Я родился в больнице Северной Калькутты глухой индийской полночью незадолго до начала сезона муссонов. Над рекой Хугли, притоком великого Ганга, висел густой и влажный, как мокрый бархат, воздух, а пни баньянов вдоль дорога Верхний Читпур, покрытые фосфоресцирующими пятнами, светились, словно духи огня. Я был черным как ночь и почти не кричал. Мне кажется, я помню все это, ибо так и должно было быть.
Моя мать умерла при родах, и той же ночью больница сгорела дотла. (У меня нет причин связывать вместе эти два события; с другой стороны, нет причин и для обратного. Может быть, в сердце моей матери загорелось желание жить. А может быть, пожар раздувала ее ненависть ко мне, ничтожному, слабо попискивающему существу — причине ее смерти.) Из ревущего пламени меня вынесла сиделка и передала онемевшему от горя отцу. Он баюкал меня, глядя на огонь.
Мой отец был американцем. Пятью годами ранее он приехал в Калькутту по делам. Здесь он встретил мою мать и полюбил ее. Есть люди, которые никогда не сорвут цветок с клумбы, на которой он вырос. Отец не захотел увозить ее из этого прокаленного солнцем, пышного и нищего города, который ее взрастил. Город был частью ее экзотического образа. Так мой отец остался в Калькутте. Теперь его любимый цветок завял и умер. Отец прижимался потрескавшимися губами к мягким волосикам у меня на голове и плакал. Я помню, как впервые открыл глаза. Огонь высушил влагу, глаза давило и жгло, но я смотрел на рвущийся в небо столб дыма. Ночное небо, подсвеченное пламенем, было дымчато-розовым, как будто в нем смешались кровь и молоко.
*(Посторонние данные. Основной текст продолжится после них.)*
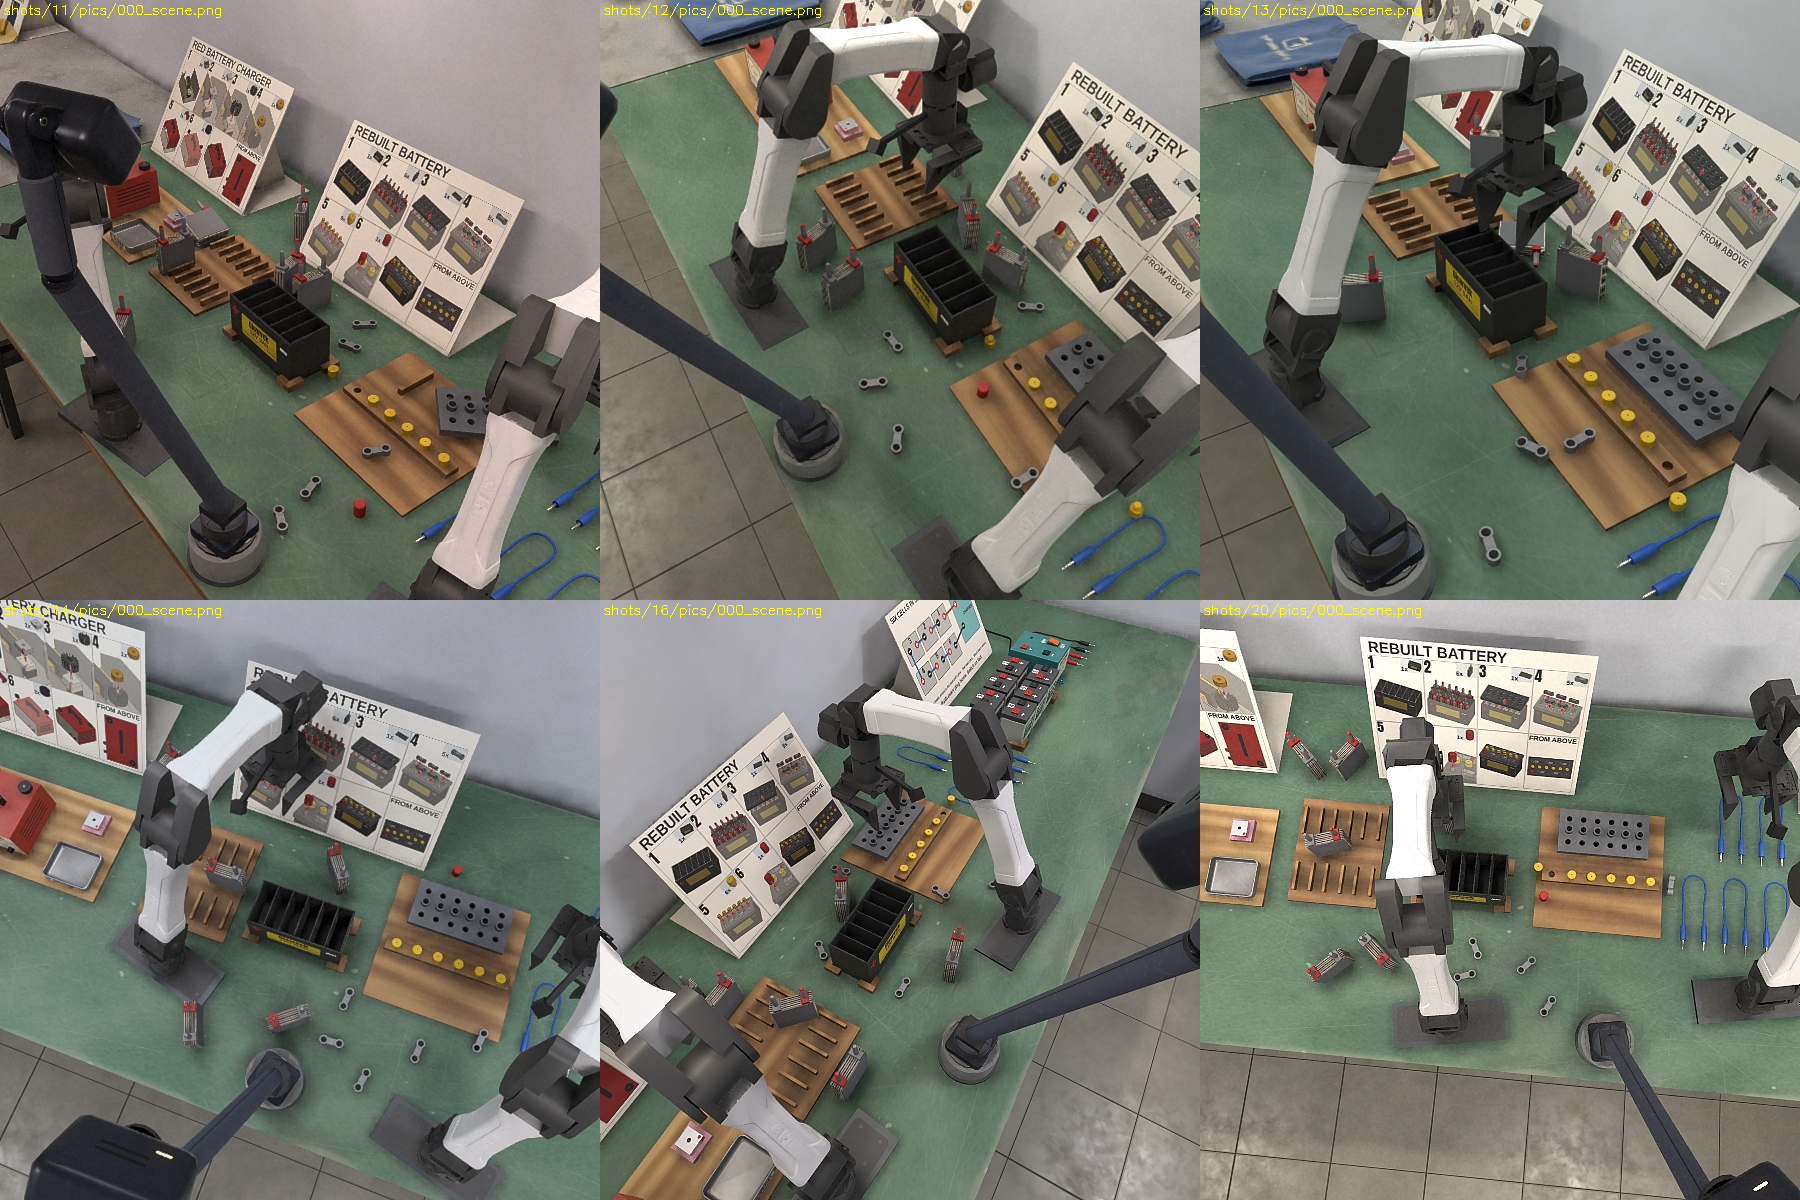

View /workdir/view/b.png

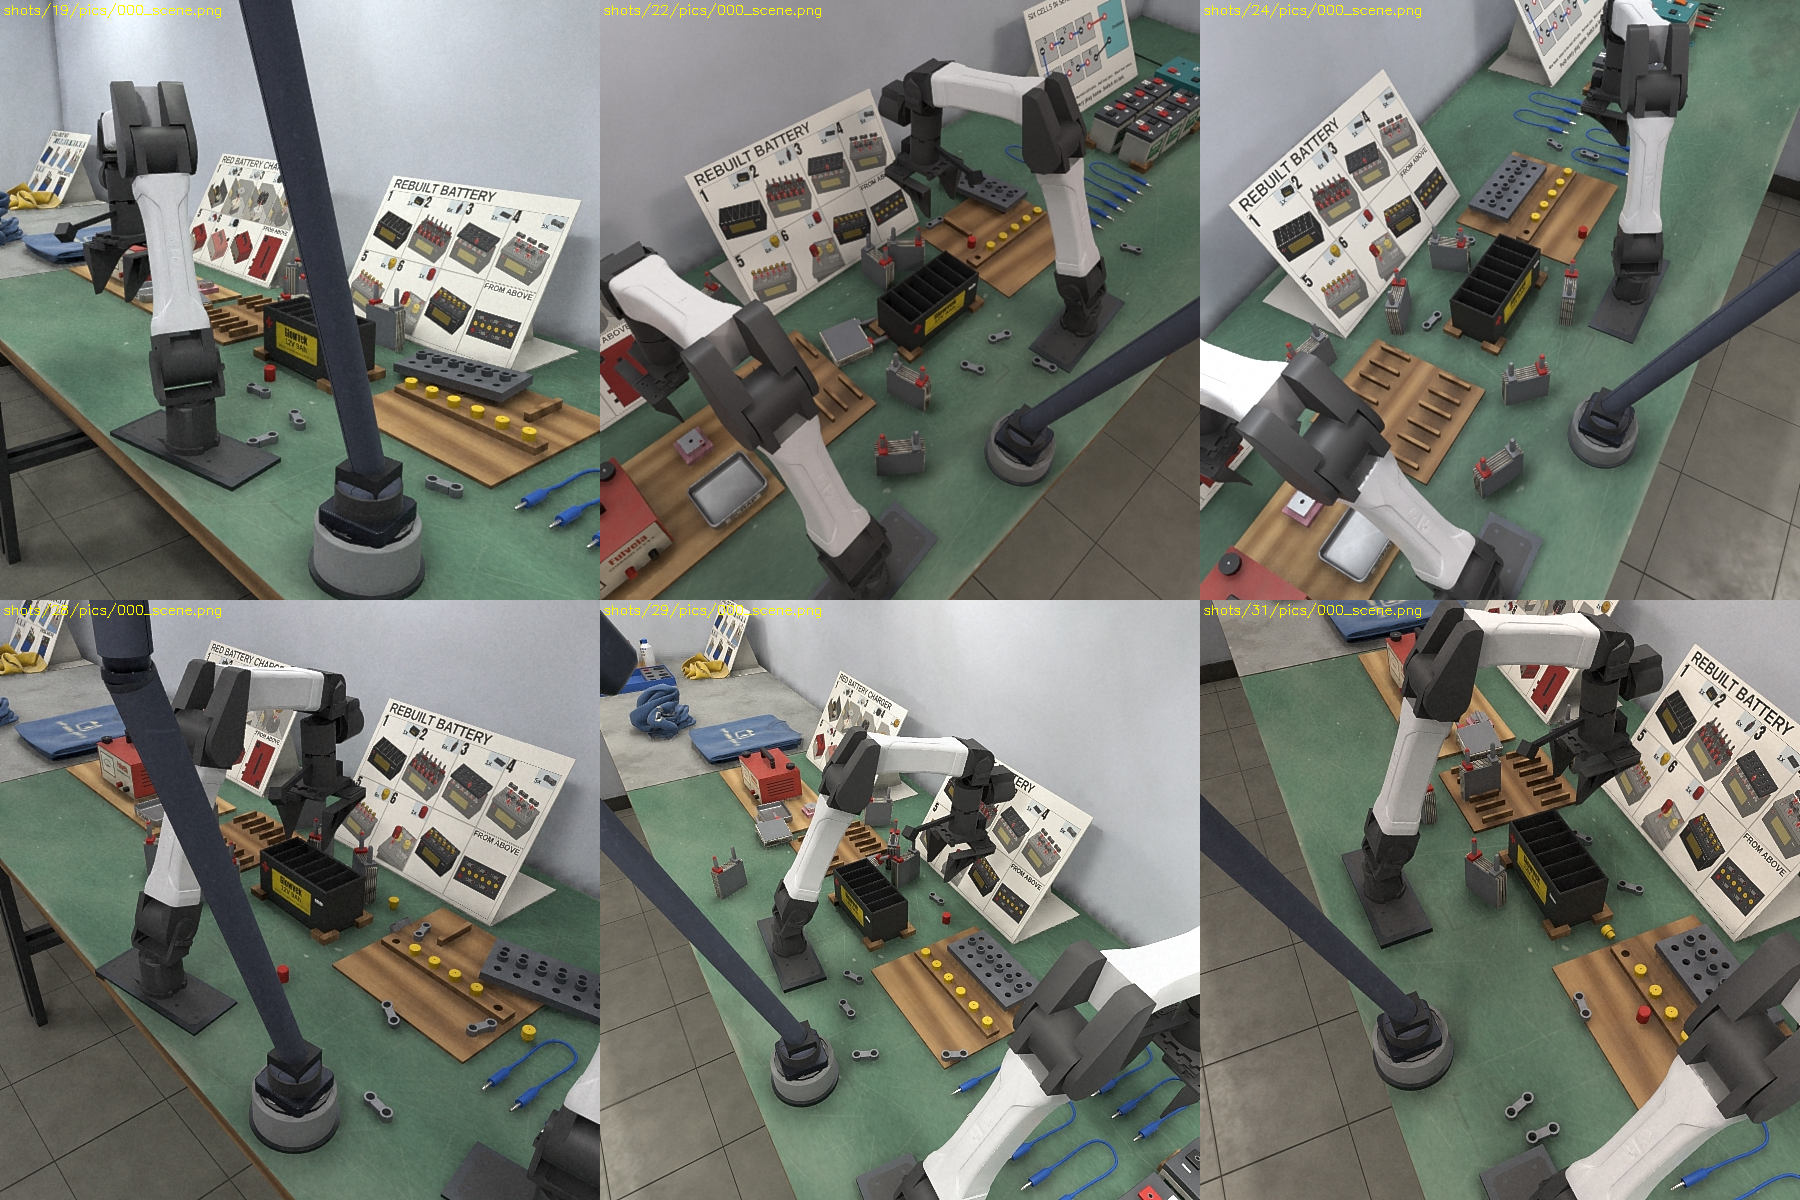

Молока для меня не было, и я сосал из пластиковой соски противную детскую смесь с химическим привкусом. Больничный морг находился в подвале и не пострадал от огня. Моя мать лежала там на холодном металлическом столе, ее заскорузлая от смертного пота сорочка скрывала окровавленные промежность и бедра. Ее мертвые глаза были устремлены сквозь обгоревший остов здания в молочно-кровавое небо, и пепел оседал у нее на зрачках.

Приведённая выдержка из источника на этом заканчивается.